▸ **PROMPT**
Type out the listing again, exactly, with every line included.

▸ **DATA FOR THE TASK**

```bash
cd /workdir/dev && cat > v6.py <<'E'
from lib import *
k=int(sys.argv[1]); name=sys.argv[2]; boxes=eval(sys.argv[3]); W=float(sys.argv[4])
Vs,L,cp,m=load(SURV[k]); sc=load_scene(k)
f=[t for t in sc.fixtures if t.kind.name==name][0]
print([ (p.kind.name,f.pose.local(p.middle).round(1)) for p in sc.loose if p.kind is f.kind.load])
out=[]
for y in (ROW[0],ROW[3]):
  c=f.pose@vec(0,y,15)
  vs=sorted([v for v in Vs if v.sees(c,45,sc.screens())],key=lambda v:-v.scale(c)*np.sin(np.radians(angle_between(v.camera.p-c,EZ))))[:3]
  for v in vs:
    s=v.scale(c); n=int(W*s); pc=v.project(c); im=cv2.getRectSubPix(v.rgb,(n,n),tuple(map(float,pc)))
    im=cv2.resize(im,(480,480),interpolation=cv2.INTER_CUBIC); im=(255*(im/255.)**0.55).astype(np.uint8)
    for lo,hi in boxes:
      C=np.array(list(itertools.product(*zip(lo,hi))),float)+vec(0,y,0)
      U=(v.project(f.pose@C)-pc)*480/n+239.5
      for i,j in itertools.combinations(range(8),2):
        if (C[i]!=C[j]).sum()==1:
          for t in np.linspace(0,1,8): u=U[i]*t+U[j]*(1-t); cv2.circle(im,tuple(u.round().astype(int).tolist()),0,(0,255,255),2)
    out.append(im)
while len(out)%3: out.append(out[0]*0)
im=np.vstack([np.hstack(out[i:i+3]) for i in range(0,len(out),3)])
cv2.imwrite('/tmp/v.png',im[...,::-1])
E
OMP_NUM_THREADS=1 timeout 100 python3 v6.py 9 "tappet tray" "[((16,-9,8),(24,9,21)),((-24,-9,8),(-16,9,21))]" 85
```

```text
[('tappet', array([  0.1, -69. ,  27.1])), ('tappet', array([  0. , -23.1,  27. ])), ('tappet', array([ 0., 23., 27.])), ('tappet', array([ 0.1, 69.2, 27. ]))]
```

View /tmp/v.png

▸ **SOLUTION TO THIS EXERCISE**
```bash
cd /workdir/dev && cat > v6.py <<'E'
from lib import *
k=int(sys.argv[1]); name=sys.argv[2]; boxes=eval(sys.argv[3]); W=float(sys.argv[4])
Vs,L,cp,m=load(SURV[k]); sc=load_scene(k)
f=[t for t in sc.fixtures if t.kind.name==name][0]
print([ (p.kind.name,f.pose.local(p.middle).round(1)) for p in sc.loose if p.kind is f.kind.load])
out=[]
for y in (ROW[0],ROW[3]):
  c=f.pose@vec(0,y,15)
  vs=sorted([v for v in Vs if v.sees(c,45,sc.screens())],key=lambda v:-v.scale(c)*np.sin(np.radians(angle_between(v.camera.p-c,EZ))))[:3]
  for v in vs:
    s=v.scale(c); n=int(W*s); pc=v.project(c); im=cv2.getRectSubPix(v.rgb,(n,n),tuple(map(float,pc)))
    im=cv2.resize(im,(480,480),interpolation=cv2.INTER_CUBIC); im=(255*(im/255.)**0.55).astype(np.uint8)
    for lo,hi in boxes:
      C=np.array(list(itertools.product(*zip(lo,hi))),float)+vec(0,y,0)
      U=(v.project(f.pose@C)-pc)*480/n+239.5
      for i,j in itertools.combinations(range(8),2):
        if (C[i]!=C[j]).sum()==1:
          for t in np.linspace(0,1,8): u=U[i]*t+U[j]*(1-t); cv2.circle(im,tuple(u.round().astype(int).tolist()),0,(0,255,255),2)
    out.append(im)
while len(out)%3: out.append(out[0]*0)
im=np.vstack([np.hstack(out[i:i+3]) for i in range(0,len(out),3)])
cv2.imwrite('/tmp/v.png',im[...,::-1])
E
OMP_NUM_THREADS=1 timeout 100 python3 v6.py 9 "tappet tray" "[((16,-9,8),(24,9,21)),((-24,-9,8),(-16,9,21))]" 85
```

```text
[('tappet', array([  0.1, -69. ,  27.1])), ('tappet', array([  0. , -23.1,  27. ])), ('tappet', array([ 0., 23., 27.])), ('tappet', array([ 0.1, 69.2, 27. ]))]
```

View /tmp/v.png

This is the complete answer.